Communication is a primary and essential skill for educational and social success (communication bill of rights). The department is committed to ensuring that all students have a proficient and functional means of communication to ensure academic, social, vocational, and post-secondary success. Communication can be verbal speech or language supported through the use of augmentative and alternative communication systems or devices.


Speech-Language Survey Caseload Summary Public Report 2022

The department submitted the Speech-Language Survey Caseload Summary Report 2022 to the House and Senate Education Committees on January 14 to comply with Public Chapter 34. The report is a summary of statewide data collected from surveyed LEA directors and speech-language pathologists across Tennessee on the staffing sufficiency of licensed speech-language pathologists in public schools and their respective workloads.

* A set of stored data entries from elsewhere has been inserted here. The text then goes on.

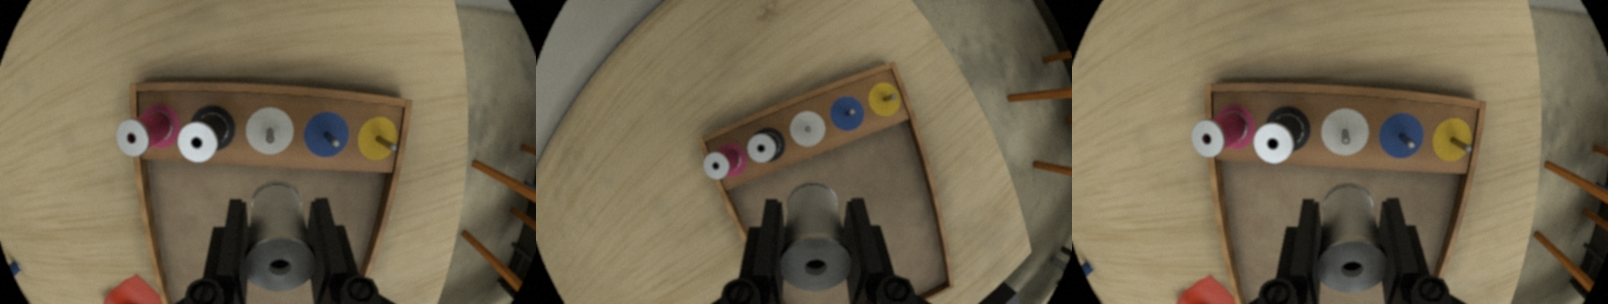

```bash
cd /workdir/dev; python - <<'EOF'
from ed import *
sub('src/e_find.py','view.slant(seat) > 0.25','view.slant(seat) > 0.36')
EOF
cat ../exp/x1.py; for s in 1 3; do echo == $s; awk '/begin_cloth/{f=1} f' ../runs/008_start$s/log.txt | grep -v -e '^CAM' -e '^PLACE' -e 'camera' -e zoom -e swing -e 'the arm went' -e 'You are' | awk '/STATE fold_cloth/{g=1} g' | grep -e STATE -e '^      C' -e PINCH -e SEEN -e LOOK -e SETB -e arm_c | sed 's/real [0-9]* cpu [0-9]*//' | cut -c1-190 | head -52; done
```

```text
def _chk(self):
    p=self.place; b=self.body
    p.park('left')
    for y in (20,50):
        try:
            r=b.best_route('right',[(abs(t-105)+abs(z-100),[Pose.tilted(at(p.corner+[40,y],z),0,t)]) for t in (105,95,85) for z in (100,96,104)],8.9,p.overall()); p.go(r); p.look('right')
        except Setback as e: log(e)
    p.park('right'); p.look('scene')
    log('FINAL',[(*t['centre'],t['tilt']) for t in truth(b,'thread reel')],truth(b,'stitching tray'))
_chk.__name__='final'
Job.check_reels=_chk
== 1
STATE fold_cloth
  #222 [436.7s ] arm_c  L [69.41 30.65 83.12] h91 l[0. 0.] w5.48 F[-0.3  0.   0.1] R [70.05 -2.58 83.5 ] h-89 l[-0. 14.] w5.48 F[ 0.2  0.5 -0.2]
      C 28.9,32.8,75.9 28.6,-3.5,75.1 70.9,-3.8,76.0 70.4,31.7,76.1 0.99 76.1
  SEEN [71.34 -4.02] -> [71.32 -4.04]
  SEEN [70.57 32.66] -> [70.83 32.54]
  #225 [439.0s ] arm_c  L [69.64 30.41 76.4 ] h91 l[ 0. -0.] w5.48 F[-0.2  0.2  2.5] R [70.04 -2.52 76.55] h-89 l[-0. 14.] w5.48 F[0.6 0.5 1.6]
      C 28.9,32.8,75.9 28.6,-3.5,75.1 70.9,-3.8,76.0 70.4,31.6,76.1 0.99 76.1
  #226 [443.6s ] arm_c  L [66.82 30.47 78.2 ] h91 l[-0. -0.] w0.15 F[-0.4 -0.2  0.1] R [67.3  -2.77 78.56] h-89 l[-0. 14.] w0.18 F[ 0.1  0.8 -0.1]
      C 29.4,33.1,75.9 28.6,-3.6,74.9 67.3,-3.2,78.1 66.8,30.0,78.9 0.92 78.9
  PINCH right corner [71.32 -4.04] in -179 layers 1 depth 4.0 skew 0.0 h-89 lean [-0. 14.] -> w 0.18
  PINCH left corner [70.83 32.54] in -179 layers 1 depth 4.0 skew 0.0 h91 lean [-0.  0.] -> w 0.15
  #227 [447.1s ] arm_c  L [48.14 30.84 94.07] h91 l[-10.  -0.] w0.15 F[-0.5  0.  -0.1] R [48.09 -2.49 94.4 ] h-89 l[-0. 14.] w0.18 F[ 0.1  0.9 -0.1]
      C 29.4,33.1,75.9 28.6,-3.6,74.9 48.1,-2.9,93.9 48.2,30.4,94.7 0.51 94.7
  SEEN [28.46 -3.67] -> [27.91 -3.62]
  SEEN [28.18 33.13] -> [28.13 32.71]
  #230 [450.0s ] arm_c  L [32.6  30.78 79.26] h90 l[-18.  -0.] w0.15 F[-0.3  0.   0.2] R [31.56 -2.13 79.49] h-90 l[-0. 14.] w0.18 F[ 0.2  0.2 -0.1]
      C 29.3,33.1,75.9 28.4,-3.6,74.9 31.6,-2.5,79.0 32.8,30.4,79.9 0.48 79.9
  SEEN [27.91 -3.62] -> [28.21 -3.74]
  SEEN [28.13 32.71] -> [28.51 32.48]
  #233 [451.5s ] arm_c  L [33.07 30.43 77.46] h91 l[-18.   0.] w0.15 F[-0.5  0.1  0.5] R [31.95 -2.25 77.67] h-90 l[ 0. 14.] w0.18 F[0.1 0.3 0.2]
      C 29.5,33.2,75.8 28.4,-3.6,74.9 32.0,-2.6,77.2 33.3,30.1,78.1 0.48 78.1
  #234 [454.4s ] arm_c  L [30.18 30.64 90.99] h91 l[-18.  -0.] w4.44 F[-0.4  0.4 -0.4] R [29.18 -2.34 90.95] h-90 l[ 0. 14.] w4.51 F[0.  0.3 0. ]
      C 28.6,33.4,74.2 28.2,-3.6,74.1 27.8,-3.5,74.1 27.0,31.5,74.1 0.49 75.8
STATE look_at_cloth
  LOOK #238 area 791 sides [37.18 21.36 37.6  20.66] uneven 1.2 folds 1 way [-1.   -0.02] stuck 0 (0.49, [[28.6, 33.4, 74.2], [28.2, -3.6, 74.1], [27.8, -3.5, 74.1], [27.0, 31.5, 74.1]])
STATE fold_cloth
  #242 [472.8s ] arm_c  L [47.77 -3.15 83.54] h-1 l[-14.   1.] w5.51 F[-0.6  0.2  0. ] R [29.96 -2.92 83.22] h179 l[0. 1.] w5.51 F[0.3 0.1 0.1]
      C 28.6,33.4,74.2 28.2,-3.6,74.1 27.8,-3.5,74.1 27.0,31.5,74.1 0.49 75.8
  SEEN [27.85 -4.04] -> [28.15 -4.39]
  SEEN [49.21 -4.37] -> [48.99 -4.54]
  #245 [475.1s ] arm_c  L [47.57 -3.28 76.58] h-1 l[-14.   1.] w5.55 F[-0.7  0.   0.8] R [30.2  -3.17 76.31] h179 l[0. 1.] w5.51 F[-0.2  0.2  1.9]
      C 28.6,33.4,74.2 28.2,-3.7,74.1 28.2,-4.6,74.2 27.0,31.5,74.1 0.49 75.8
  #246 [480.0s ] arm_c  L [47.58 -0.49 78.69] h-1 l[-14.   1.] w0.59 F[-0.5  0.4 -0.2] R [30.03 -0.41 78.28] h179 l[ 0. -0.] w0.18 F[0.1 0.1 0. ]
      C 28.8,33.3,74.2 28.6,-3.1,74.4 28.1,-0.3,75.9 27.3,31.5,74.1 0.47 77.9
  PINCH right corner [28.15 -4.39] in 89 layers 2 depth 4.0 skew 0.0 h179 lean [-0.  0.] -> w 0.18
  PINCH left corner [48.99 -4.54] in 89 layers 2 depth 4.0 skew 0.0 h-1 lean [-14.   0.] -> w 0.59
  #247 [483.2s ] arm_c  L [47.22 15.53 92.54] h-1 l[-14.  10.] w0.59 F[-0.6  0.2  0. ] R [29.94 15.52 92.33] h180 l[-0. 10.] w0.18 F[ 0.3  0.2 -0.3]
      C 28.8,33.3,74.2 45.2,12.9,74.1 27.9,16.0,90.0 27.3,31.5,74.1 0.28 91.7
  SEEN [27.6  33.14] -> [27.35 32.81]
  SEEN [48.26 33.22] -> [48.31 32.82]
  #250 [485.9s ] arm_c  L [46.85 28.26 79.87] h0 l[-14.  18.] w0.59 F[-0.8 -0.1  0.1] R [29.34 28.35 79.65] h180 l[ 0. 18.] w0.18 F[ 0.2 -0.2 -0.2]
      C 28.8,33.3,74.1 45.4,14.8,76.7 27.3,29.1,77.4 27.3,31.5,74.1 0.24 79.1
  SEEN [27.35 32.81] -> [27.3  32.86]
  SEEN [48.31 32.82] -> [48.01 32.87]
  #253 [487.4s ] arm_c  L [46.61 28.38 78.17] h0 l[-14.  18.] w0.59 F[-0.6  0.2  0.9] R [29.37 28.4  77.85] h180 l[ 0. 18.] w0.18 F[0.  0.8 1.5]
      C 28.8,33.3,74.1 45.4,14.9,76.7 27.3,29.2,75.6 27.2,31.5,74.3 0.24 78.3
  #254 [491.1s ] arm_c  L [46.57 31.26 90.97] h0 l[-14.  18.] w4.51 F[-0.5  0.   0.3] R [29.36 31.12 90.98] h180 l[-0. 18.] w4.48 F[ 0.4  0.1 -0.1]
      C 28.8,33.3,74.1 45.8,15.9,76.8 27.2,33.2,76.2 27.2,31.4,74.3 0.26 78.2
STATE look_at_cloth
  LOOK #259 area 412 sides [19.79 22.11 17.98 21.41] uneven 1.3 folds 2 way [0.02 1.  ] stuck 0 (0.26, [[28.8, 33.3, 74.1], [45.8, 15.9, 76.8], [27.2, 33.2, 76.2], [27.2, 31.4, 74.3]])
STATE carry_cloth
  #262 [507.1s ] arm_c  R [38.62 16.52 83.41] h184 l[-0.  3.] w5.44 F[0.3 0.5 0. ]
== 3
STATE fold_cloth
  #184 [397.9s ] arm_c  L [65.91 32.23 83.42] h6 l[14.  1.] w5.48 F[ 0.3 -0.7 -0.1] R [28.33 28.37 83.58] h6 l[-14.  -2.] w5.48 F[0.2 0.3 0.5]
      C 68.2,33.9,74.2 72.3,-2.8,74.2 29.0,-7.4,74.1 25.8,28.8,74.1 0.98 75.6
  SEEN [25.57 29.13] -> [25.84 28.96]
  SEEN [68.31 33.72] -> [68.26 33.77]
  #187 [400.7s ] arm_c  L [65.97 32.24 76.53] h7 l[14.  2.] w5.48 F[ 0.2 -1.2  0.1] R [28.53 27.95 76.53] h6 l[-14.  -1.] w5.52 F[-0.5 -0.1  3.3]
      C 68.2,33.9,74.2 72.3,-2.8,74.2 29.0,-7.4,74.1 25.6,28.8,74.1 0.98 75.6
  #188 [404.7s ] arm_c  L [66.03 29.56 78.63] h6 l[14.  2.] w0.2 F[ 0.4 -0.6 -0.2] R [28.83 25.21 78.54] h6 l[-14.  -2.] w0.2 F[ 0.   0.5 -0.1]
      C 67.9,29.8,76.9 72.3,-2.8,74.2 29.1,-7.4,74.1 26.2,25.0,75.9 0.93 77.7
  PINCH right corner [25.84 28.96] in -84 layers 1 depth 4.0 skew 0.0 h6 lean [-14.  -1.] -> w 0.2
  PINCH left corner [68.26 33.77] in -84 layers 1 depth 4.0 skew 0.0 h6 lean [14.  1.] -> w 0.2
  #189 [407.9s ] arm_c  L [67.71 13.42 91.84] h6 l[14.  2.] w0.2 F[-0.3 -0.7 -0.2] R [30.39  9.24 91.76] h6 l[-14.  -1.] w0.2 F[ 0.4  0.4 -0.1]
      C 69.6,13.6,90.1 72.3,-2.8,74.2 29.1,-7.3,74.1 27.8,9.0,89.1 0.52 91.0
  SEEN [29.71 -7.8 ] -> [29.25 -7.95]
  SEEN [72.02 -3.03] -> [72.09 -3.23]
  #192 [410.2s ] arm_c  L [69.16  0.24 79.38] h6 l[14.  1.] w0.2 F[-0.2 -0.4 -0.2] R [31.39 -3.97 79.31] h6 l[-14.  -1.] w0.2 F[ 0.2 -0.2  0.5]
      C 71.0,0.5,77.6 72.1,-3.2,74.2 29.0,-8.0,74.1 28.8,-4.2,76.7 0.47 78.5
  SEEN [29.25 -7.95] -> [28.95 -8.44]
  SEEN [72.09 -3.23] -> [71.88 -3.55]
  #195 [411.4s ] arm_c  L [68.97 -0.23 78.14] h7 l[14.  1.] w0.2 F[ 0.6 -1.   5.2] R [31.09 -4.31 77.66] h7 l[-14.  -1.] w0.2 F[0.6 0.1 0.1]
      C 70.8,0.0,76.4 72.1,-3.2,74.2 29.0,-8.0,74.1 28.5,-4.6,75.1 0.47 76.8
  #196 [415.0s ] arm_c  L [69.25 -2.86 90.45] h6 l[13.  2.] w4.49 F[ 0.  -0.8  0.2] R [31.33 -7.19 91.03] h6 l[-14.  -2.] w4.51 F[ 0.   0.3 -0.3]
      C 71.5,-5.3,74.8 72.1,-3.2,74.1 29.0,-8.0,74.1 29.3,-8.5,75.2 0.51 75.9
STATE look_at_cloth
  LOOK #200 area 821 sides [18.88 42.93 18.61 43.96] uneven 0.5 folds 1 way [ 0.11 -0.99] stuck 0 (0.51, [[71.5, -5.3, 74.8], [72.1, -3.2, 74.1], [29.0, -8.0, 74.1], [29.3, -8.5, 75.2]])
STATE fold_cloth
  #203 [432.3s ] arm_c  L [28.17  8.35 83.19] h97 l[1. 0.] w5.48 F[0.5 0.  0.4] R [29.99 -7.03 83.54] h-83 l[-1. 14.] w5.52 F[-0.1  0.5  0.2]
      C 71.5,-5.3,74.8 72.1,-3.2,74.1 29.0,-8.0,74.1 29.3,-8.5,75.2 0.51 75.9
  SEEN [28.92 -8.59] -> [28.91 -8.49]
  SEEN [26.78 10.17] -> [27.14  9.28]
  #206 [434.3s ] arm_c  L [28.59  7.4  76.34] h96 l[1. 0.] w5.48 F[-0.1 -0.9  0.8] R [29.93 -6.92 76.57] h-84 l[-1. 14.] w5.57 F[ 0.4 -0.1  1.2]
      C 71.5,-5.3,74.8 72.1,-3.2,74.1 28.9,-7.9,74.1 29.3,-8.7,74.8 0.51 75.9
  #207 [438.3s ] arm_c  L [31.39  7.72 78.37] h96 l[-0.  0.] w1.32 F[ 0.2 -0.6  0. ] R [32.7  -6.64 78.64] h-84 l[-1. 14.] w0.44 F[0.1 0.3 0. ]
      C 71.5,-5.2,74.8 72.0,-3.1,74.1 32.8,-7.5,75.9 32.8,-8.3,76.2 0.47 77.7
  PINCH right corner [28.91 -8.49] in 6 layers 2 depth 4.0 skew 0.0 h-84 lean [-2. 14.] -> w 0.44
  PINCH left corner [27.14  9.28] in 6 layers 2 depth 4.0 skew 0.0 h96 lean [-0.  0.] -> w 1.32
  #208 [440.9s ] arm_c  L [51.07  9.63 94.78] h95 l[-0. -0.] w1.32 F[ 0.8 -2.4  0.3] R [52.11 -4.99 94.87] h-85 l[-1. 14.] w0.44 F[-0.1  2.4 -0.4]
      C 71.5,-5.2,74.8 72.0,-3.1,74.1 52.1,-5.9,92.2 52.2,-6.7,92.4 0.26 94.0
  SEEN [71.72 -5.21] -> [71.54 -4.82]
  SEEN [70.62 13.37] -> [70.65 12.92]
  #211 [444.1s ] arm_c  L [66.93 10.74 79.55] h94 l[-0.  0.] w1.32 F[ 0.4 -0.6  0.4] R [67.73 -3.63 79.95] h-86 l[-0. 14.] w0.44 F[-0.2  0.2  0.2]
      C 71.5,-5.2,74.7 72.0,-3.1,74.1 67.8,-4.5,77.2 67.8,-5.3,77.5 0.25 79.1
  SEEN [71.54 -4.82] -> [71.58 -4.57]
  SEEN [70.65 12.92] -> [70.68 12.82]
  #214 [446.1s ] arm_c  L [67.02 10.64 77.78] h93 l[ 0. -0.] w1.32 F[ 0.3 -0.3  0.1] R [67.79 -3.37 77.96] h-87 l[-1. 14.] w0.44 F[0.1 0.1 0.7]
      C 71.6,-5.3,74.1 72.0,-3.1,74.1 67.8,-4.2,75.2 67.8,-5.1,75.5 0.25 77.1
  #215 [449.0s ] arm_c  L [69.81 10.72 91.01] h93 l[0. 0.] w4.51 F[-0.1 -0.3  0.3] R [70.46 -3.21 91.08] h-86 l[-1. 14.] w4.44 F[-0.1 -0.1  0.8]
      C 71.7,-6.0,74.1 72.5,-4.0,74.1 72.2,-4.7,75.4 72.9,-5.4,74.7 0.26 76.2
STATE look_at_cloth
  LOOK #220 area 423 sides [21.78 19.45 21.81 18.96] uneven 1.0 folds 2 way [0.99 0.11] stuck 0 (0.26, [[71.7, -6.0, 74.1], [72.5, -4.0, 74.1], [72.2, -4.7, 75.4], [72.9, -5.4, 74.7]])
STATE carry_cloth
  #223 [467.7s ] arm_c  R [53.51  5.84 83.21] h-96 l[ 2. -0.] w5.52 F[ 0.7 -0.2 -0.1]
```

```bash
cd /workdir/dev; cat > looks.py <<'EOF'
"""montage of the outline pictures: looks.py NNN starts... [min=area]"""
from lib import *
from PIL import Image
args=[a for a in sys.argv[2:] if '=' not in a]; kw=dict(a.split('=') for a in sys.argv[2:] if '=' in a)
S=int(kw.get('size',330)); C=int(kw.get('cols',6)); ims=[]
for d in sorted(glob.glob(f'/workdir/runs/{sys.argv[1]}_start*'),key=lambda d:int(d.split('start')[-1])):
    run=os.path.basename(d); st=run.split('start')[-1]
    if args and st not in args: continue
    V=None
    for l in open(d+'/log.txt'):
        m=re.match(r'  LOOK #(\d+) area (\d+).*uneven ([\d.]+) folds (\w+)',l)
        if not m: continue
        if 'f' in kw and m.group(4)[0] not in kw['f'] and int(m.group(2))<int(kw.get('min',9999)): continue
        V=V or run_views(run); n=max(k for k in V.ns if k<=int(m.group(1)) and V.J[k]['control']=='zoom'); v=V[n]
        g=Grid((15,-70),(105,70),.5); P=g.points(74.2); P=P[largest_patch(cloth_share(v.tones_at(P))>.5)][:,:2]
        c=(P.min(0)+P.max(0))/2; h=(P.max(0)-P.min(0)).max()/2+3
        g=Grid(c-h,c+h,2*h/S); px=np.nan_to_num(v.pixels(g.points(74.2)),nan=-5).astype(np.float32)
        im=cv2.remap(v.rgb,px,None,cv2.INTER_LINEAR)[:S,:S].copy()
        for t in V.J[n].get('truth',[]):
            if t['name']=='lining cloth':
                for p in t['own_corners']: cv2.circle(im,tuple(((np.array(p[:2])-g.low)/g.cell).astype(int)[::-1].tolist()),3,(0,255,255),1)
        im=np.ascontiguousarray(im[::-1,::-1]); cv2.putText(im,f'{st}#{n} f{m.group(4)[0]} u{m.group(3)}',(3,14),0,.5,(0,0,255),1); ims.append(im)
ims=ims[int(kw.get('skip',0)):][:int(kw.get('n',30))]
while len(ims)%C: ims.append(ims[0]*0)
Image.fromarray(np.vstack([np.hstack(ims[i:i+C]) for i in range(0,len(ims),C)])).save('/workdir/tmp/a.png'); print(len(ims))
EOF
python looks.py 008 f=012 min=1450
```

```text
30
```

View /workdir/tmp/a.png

Disabilities in Speech and/or Language

Students with communication impairments may have significant academic and social challenges due to the multitude of possible impacts from the communication deficit. Potential issues include:

  • difficulty mastering early literacy skills,
  • not understanding classroom directions,
  • challenges engaging in meaningful classroom and peer discussions,
  • trouble answering questions,
  • disorganized stories or oral explanations,
  • frequent grammatical errors when speaking,
  • limited vocabulary, and
  • challenges with peer relationships due to inappropriate social behaviors.

Speech or language impairments are both educational disability categories in Tennessee, for which eligibility standards have been established by federal and state rules. The department’s Speech or Language Impairment Evaluation Guidance can be found on the special populations evaluation & eligibility web page.

Speech Language Pathology (SLP) Services in the School

SLP services in schools are provided to students who are eligible under IDEA through the disability identification of speech or language impaired. Additionally, SLP services may be a related service provided to students who are eligible under at least one other disability category, and the IEP team has determined that speech or language services are required for that student (34 CFR 300.34).  

Special education is not a place, but an intensive intervention. Therefore, SLP services, like all other special education services, should be delivered in the students’ least restrictive environment (LRE) to the greatest extent possible. Each student’s unique communication needs must be considered by the IEP team to determine the most appropriate placement for the delivery of services. For this reason, SLP services may be provided along a continuum, which include indirect or consultative services, support within the general education setting, pull-out to a speech therapy room or other special education setting, co-teaching with classroom teachers and other support staff, community-based teaching, or serving students in the most restrictive settings, such as a residential facility.

Speech is how we say the sounds and words in our language. In the state of Tennessee, a child may be identified with a speech impairment in one of three areas related to speech:


An articulation, or speech sound impairment refers to the misproduction of individual speech sounds which impact overall intelligibility.


A fluency impairment, refers to episodes of interruptions in the rhythm of speech, often heard as repetitions of sounds and words, unnatural rate of speech, or blocks in the flow of speech. Stuttering it a type of fluency impairment.


A voice impairment refers to excessive deficiency in the pitch, intensity, resonance or quality of the vocal mechanism due to chronic misuse or structural abnormalities.

Language is the system we use, either with words, gestures, or symbols, to communicate our thoughts and needs. Language systems have rules about the use of words, symbols, structures, and social and cultural expectations. A language impairment impacts listening and/or speaking in one or more of the following areas:


The structure and organization of language, which includes the sounds and sound combinations, and grammatical rules at the word and sentence levels.

  • Phonology – the perception of sounds and sound patterns of a language. Phonological skills are essential building blocks for reading and spelling.
  • Morphology – the structure of words and word parts, which provide meaning, such as plurals, verb tenses, suffixes, prefixes, etc.
  • Syntax – the organization and structures of sentences in a grammatical way.


The meaning of language at the word and sentence level, often broadly described as vocabulary.

  • Semantics - the content or meaning of words, phrases and sentences, including concepts, categories, multiple meaning words, synonyms, antonyms, ambiguous and figurative language, etc.


How language is used across settings and partners following social and cultural rules and expectations.

  • Pragmatics – often referred to as social language. Pragmatic language includes following the expected uses and rules of language in various communicative settings. It requires a child to interpret and adjust verbal and nonverbal (e.g., tone of voice, gestures, facial expressions) communication based on the expectations of a situation or partner.